2. The thermally conductive and wave-absorbing insulating gasket with an inner lining structure according to claim 1, characterized in that: The substrate layer (1) can be selected from silicone rubber, epoxy resin, or polyimide materials. The substrate layer (1) provides mechanical support and flexibility to ensure that the gasket can be compressed and adhered to the surface of the device.
3. The thermally conductive and wave-absorbing insulating gasket with an inner lining structure according to claim 1, characterized in that: The thermal conductive layer (2) can be made of aluminum nitride or aluminum oxide particles. The thermal conductive layer (2) mainly removes heat quickly through the phonon conduction path to reduce the interfacial thermal resistance.
4. The thermally conductive and wave-absorbing insulating gasket with an inner lining structure according to claim 1, characterized in that: The absorbing layer (3) can be selected from ferrite, carbonyl iron powder, or carbon nanotube materials. The absorbing layer (3) converts electromagnetic waves into heat energy through hysteresis loss and dielectric loss, and the absorption rate needs to reach -20dB or more.
5. The thermally conductive and wave-absorbing insulating gasket with an inner lining structure according to claim 1, characterized in that: The support layer (7) uses a honeycomb mesh to improve the overall strength of the substrate layer (1) and prevent excessive deformation.
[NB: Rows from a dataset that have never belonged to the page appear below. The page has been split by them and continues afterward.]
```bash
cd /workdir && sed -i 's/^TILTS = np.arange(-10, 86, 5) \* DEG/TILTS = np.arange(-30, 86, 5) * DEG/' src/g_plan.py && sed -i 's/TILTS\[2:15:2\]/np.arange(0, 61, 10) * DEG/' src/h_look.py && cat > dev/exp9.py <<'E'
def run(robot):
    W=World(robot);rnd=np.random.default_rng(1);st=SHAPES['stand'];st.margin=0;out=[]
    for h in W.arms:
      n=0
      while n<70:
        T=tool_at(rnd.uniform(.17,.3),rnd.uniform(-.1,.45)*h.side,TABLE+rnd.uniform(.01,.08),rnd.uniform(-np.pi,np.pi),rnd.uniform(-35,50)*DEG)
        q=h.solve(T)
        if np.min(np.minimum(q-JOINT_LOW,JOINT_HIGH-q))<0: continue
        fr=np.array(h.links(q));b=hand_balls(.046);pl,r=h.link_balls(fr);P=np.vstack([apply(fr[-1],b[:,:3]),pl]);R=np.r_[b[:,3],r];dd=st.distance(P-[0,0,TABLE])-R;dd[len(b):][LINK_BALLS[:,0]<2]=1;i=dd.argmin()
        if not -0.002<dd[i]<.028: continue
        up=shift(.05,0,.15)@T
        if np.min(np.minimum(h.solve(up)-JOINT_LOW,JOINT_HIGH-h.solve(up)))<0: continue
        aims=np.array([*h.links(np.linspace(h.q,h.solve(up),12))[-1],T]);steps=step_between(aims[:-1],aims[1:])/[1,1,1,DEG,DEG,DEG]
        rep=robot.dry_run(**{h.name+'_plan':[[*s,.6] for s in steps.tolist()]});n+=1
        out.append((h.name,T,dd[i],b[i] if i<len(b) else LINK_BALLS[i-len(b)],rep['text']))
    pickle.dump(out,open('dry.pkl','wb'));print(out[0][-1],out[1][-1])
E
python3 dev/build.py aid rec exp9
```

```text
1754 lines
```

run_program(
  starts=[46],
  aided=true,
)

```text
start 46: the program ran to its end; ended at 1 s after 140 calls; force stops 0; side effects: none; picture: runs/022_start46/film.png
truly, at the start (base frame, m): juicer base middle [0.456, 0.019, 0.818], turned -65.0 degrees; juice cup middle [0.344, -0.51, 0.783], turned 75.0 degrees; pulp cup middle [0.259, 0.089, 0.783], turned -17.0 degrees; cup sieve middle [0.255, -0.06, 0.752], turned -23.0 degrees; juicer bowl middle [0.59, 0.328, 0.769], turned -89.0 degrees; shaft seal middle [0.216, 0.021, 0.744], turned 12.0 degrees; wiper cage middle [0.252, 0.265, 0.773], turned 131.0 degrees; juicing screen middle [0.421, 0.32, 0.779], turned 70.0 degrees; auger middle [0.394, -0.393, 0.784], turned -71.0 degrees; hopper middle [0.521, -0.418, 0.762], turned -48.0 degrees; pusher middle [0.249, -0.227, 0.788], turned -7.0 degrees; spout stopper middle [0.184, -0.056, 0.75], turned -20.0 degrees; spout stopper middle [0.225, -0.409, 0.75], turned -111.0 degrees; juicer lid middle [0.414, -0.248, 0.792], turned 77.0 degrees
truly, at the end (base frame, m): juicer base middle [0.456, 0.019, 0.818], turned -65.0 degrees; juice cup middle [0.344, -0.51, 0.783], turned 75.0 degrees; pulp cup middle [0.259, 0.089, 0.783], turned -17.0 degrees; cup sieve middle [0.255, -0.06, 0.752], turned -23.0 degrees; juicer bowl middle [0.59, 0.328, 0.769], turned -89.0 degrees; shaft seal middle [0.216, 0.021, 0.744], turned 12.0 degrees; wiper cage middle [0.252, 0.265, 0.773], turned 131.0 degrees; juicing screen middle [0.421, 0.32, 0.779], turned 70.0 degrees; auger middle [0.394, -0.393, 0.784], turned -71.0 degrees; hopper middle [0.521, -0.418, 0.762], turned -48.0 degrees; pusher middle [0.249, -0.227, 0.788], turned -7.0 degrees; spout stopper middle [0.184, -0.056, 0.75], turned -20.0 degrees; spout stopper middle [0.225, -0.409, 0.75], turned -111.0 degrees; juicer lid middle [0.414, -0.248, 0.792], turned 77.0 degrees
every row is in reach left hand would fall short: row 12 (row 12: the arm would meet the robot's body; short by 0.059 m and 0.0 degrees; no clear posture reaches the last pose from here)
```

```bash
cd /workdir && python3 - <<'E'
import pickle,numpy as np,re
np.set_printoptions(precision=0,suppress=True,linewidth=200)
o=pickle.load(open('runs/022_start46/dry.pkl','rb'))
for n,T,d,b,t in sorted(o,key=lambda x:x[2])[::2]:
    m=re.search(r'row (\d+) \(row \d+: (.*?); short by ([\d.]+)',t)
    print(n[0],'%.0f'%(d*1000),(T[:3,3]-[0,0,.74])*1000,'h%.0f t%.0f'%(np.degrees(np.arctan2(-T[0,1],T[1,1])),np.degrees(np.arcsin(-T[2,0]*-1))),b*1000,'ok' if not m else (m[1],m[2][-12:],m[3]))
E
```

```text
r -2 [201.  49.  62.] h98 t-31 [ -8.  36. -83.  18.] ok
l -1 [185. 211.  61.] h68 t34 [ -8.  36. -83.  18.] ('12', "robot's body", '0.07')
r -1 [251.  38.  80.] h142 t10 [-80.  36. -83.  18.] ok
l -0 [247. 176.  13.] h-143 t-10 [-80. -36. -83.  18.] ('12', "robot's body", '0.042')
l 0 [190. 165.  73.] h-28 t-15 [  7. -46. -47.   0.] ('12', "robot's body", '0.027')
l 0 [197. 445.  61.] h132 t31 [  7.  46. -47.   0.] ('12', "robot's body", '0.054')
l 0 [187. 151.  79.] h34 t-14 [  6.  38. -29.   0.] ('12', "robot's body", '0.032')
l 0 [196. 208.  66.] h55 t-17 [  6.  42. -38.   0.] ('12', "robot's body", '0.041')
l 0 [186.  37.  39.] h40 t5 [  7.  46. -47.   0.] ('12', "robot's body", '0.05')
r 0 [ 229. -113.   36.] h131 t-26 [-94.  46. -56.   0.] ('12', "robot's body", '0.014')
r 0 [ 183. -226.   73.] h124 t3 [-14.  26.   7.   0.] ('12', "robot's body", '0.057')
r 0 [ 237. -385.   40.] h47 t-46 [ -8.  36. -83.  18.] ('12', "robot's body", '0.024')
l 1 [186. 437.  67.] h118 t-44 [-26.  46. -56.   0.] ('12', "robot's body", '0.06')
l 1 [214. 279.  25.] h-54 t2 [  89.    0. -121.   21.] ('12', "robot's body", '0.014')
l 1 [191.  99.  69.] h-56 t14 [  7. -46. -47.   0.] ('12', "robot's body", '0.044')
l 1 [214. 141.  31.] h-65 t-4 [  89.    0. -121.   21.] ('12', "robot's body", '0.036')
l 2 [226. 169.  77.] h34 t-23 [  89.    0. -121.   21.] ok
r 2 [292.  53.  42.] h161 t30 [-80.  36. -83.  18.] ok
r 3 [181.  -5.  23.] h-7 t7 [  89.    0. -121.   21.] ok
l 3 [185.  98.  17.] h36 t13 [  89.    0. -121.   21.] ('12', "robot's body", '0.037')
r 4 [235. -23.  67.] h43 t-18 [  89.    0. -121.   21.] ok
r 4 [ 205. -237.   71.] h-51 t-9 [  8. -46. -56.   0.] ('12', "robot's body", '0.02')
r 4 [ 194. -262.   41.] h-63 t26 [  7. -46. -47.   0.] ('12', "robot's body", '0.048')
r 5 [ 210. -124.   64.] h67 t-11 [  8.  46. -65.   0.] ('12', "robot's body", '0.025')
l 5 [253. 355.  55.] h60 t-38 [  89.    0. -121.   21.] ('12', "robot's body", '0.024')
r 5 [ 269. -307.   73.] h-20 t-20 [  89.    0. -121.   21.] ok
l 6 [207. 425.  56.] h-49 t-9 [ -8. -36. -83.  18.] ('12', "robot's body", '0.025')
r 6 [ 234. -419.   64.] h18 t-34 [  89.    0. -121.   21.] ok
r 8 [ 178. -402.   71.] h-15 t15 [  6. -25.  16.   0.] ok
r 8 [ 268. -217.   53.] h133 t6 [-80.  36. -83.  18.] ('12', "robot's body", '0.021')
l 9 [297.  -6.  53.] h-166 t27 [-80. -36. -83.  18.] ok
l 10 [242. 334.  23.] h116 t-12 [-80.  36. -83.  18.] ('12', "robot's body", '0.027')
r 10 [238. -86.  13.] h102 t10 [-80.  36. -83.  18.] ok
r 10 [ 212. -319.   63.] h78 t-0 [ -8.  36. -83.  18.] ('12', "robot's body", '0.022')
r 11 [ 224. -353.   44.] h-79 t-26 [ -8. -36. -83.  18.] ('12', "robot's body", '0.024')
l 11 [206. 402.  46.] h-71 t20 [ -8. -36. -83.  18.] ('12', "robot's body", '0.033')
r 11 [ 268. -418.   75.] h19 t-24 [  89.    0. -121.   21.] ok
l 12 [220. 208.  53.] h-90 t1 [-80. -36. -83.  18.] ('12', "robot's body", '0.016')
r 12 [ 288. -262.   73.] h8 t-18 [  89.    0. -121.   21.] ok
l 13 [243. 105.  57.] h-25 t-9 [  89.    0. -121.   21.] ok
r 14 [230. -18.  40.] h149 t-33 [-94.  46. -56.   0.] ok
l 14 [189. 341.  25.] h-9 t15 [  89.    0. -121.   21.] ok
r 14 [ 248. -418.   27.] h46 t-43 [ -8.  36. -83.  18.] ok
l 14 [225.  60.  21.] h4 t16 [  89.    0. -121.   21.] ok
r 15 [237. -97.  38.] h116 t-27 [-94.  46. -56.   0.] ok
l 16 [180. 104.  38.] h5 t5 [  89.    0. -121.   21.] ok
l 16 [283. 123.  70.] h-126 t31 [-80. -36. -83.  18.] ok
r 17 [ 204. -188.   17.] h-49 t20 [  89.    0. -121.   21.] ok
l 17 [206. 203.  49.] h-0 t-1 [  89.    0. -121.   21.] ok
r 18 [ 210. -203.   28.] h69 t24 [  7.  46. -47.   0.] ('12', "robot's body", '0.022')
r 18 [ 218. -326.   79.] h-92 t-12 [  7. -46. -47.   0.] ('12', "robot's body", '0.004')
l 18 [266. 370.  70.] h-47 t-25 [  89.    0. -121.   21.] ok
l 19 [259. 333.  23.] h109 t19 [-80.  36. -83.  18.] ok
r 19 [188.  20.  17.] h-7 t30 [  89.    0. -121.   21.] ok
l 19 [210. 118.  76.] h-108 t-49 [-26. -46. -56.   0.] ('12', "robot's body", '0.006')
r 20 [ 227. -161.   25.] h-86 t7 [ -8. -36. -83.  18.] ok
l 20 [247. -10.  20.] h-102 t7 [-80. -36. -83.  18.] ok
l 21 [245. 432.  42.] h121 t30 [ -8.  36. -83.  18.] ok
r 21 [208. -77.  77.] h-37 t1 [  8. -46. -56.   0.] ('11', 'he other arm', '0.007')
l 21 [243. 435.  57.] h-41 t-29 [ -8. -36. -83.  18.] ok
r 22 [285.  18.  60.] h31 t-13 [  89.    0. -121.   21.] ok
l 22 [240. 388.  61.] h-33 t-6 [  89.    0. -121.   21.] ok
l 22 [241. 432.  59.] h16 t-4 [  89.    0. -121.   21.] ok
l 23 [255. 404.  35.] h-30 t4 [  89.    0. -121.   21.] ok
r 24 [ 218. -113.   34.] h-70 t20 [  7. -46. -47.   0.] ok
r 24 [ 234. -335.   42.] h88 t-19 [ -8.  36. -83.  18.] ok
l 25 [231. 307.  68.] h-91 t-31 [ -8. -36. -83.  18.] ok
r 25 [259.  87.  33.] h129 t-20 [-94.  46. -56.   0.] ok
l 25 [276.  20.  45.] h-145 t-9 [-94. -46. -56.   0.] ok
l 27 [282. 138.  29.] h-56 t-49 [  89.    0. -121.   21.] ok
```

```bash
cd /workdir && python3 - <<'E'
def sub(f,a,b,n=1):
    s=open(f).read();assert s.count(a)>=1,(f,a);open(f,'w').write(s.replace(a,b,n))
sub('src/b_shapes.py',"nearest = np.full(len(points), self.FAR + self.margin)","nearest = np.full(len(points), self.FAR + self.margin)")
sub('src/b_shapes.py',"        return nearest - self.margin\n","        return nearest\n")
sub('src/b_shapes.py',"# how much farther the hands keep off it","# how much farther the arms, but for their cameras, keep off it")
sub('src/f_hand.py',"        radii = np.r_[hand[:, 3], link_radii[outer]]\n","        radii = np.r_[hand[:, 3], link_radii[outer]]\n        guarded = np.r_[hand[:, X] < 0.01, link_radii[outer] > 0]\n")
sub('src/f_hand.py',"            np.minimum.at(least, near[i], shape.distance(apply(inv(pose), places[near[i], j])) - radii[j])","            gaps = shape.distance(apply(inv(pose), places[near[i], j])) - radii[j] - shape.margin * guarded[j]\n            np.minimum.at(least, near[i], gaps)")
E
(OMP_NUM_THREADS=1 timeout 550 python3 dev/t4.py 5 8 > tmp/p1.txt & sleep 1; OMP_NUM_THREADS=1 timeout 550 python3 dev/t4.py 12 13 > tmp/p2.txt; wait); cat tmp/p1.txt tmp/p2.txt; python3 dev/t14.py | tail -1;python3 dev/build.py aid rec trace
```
6. The thermally conductive and wave-absorbing insulating gasket with an inner lining structure according to claim 1, characterized in that: The insulating layer (4) can be selected from ceramic-filled polymer or mica sheet material. The insulating layer (4) can block the electrical path to prevent high voltage breakdown. The adhesive layer (5) can be selected from thermally conductive pressure-sensitive adhesive or silicone grease material. The adhesive layer (5) can achieve low thermal resistance bonding with the device surface while compensating for surface roughness.
7. The thermally conductive and wave-absorbing insulating gasket with an inner lining structure according to claim 1, characterized in that: The protective layer (6) can be selected from PET film or polytetrafluoroethylene material. The protective layer (6) has the functions of moisture protection, corrosion protection and improved environmental tolerance.